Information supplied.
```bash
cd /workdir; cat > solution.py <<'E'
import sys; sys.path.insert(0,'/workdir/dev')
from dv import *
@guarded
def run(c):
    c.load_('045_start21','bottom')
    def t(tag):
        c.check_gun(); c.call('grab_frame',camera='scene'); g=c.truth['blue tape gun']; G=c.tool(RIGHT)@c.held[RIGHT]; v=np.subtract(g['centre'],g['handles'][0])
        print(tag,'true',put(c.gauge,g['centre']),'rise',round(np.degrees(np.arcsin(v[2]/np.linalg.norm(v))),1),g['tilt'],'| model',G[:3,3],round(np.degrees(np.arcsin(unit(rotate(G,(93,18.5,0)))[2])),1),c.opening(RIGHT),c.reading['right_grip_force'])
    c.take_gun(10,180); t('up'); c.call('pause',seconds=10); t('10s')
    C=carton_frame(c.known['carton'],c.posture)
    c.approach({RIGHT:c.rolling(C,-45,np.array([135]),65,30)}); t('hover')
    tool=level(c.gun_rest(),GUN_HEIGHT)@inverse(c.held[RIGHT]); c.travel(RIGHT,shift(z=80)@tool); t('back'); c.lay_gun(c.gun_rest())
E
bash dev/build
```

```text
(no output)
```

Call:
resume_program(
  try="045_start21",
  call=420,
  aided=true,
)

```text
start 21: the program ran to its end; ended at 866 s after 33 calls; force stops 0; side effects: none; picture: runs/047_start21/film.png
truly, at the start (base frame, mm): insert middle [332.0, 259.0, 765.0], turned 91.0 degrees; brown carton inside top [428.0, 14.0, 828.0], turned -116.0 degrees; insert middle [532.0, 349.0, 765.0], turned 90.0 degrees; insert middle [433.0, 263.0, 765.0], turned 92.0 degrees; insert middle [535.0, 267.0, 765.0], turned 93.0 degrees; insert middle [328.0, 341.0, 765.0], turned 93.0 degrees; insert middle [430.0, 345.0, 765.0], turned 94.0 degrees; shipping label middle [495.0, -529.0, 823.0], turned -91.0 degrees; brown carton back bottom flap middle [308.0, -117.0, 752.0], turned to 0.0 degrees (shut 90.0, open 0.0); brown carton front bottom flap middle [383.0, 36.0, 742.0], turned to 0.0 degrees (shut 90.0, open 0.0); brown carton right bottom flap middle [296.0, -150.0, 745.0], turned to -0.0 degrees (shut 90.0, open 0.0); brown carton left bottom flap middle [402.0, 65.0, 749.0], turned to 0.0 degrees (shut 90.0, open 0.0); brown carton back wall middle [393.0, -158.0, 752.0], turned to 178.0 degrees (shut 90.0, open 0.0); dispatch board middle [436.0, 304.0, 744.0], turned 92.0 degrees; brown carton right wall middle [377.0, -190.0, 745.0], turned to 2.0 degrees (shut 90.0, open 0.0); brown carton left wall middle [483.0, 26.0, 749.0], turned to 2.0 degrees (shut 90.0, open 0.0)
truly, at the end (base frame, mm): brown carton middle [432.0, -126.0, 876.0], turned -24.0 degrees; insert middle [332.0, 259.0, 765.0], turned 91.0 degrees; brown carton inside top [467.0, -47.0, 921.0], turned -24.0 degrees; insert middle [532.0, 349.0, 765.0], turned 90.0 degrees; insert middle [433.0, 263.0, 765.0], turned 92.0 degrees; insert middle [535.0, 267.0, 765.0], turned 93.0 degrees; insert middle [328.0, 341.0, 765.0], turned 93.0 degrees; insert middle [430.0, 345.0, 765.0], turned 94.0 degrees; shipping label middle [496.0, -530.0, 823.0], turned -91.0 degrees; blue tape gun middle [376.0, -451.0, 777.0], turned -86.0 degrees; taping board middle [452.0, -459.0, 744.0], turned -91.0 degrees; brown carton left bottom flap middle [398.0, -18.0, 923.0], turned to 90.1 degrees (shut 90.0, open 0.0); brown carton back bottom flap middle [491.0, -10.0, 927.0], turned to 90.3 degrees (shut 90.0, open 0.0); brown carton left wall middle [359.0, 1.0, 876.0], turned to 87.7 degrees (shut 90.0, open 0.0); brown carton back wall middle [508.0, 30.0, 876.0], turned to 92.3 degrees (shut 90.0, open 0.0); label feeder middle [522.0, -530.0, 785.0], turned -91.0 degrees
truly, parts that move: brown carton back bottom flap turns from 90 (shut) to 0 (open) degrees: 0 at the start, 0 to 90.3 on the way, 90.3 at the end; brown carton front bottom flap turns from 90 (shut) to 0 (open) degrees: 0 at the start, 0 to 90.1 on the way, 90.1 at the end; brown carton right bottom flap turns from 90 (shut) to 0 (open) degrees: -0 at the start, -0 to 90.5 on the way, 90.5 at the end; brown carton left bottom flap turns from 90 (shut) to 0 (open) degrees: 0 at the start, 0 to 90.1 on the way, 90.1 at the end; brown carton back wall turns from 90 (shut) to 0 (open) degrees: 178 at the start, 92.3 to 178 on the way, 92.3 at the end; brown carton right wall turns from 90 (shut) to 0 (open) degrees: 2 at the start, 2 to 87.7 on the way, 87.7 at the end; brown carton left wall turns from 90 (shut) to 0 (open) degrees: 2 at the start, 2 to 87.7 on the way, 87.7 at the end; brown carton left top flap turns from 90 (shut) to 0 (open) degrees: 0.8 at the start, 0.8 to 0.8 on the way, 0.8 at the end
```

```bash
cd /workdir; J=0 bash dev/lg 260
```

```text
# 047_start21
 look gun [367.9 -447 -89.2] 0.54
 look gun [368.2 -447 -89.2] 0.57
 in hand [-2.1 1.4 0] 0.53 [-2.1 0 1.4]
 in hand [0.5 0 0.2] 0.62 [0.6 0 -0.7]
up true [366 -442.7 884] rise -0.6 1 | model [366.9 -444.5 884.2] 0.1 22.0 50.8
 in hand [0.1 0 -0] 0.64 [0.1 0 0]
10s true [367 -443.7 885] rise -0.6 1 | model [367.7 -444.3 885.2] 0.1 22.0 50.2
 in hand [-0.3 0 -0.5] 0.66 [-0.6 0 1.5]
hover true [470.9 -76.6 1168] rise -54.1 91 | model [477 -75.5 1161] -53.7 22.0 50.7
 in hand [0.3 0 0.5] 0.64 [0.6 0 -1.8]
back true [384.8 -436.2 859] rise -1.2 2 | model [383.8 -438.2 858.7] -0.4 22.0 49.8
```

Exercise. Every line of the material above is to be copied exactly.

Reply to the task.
```bash
cd /workdir; cat > solution.py <<'E'
import sys; sys.path.insert(0,'/workdir/dev')
from dv import *
@guarded
def run(c):
    c.load_('045_start21','bottom')
    def t(tag):
        c.check_gun(); c.call('grab_frame',camera='scene'); g=c.truth['blue tape gun']; G=c.tool(RIGHT)@c.held[RIGHT]; v=np.subtract(g['centre'],g['handles'][0])
        print(tag,'true',put(c.gauge,g['centre']),'rise',round(np.degrees(np.arcsin(v[2]/np.linalg.norm(v))),1),g['tilt'],'| model',G[:3,3],round(np.degrees(np.arcsin(unit(rotate(G,(93,18.5,0)))[2])),1),c.opening(RIGHT),c.reading['right_grip_force'])
    c.take_gun(10,180); t('up'); c.call('pause',seconds=10); t('10s')
    C=carton_frame(c.known['carton'],c.posture)
    c.approach({RIGHT:c.rolling(C,-45,np.array([135]),65,30)}); t('hover')
    tool=level(c.gun_rest(),GUN_HEIGHT)@inverse(c.held[RIGHT]); c.travel(RIGHT,shift(z=80)@tool); t('back'); c.lay_gun(c.gun_rest())
E
bash dev/build
```

```text
(no output)
```

Call:
resume_program(
  try="045_start21",
  call=420,
  aided=true,
)

```text
start 21: the program ran to its end; ended at 866 s after 33 calls; force stops 0; side effects: none; picture: runs/047_start21/film.png
truly, at the start (base frame, mm): insert middle [332.0, 259.0, 765.0], turned 91.0 degrees; brown carton inside top [428.0, 14.0, 828.0], turned -116.0 degrees; insert middle [532.0, 349.0, 765.0], turned 90.0 degrees; insert middle [433.0, 263.0, 765.0], turned 92.0 degrees; insert middle [535.0, 267.0, 765.0], turned 93.0 degrees; insert middle [328.0, 341.0, 765.0], turned 93.0 degrees; insert middle [430.0, 345.0, 765.0], turned 94.0 degrees; shipping label middle [495.0, -529.0, 823.0], turned -91.0 degrees; brown carton back bottom flap middle [308.0, -117.0, 752.0], turned to 0.0 degrees (shut 90.0, open 0.0); brown carton front bottom flap middle [383.0, 36.0, 742.0], turned to 0.0 degrees (shut 90.0, open 0.0); brown carton right bottom flap middle [296.0, -150.0, 745.0], turned to -0.0 degrees (shut 90.0, open 0.0); brown carton left bottom flap middle [402.0, 65.0, 749.0], turned to 0.0 degrees (shut 90.0, open 0.0); brown carton back wall middle [393.0, -158.0, 752.0], turned to 178.0 degrees (shut 90.0, open 0.0); dispatch board middle [436.0, 304.0, 744.0], turned 92.0 degrees; brown carton right wall middle [377.0, -190.0, 745.0], turned to 2.0 degrees (shut 90.0, open 0.0); brown carton left wall middle [483.0, 26.0, 749.0], turned to 2.0 degrees (shut 90.0, open 0.0)
truly, at the end (base frame, mm): brown carton middle [432.0, -126.0, 876.0], turned -24.0 degrees; insert middle [332.0, 259.0, 765.0], turned 91.0 degrees; brown carton inside top [467.0, -47.0, 921.0], turned -24.0 degrees; insert middle [532.0, 349.0, 765.0], turned 90.0 degrees; insert middle [433.0, 263.0, 765.0], turned 92.0 degrees; insert middle [535.0, 267.0, 765.0], turned 93.0 degrees; insert middle [328.0, 341.0, 765.0], turned 93.0 degrees; insert middle [430.0, 345.0, 765.0], turned 94.0 degrees; shipping label middle [496.0, -530.0, 823.0], turned -91.0 degrees; blue tape gun middle [376.0, -451.0, 777.0], turned -86.0 degrees; taping board middle [452.0, -459.0, 744.0], turned -91.0 degrees; brown carton left bottom flap middle [398.0, -18.0, 923.0], turned to 90.1 degrees (shut 90.0, open 0.0); brown carton back bottom flap middle [491.0, -10.0, 927.0], turned to 90.3 degrees (shut 90.0, open 0.0); brown carton left wall middle [359.0, 1.0, 876.0], turned to 87.7 degrees (shut 90.0, open 0.0); brown carton back wall middle [508.0, 30.0, 876.0], turned to 92.3 degrees (shut 90.0, open 0.0); label feeder middle [522.0, -530.0, 785.0], turned -91.0 degrees
truly, parts that move: brown carton back bottom flap turns from 90 (shut) to 0 (open) degrees: 0 at the start, 0 to 90.3 on the way, 90.3 at the end; brown carton front bottom flap turns from 90 (shut) to 0 (open) degrees: 0 at the start, 0 to 90.1 on the way, 90.1 at the end; brown carton right bottom flap turns from 90 (shut) to 0 (open) degrees: -0 at the start, -0 to 90.5 on the way, 90.5 at the end; brown carton left bottom flap turns from 90 (shut) to 0 (open) degrees: 0 at the start, 0 to 90.1 on the way, 90.1 at the end; brown carton back wall turns from 90 (shut) to 0 (open) degrees: 178 at the start, 92.3 to 178 on the way, 92.3 at the end; brown carton right wall turns from 90 (shut) to 0 (open) degrees: 2 at the start, 2 to 87.7 on the way, 87.7 at the end; brown carton left wall turns from 90 (shut) to 0 (open) degrees: 2 at the start, 2 to 87.7 on the way, 87.7 at the end; brown carton left top flap turns from 90 (shut) to 0 (open) degrees: 0.8 at the start, 0.8 to 0.8 on the way, 0.8 at the end
```

```bash
cd /workdir; J=0 bash dev/lg 260
```

```text
# 047_start21
 look gun [367.9 -447 -89.2] 0.54
 look gun [368.2 -447 -89.2] 0.57
 in hand [-2.1 1.4 0] 0.53 [-2.1 0 1.4]
 in hand [0.5 0 0.2] 0.62 [0.6 0 -0.7]
up true [366 -442.7 884] rise -0.6 1 | model [366.9 -444.5 884.2] 0.1 22.0 50.8
 in hand [0.1 0 -0] 0.64 [0.1 0 0]
10s true [367 -443.7 885] rise -0.6 1 | model [367.7 -444.3 885.2] 0.1 22.0 50.2
 in hand [-0.3 0 -0.5] 0.66 [-0.6 0 1.5]
hover true [470.9 -76.6 1168] rise -54.1 91 | model [477 -75.5 1161] -53.7 22.0 50.7
 in hand [0.3 0 0.5] 0.64 [0.6 0 -1.8]
back true [384.8 -436.2 859] rise -1.2 2 | model [383.8 -438.2 858.7] -0.4 22.0 49.8
```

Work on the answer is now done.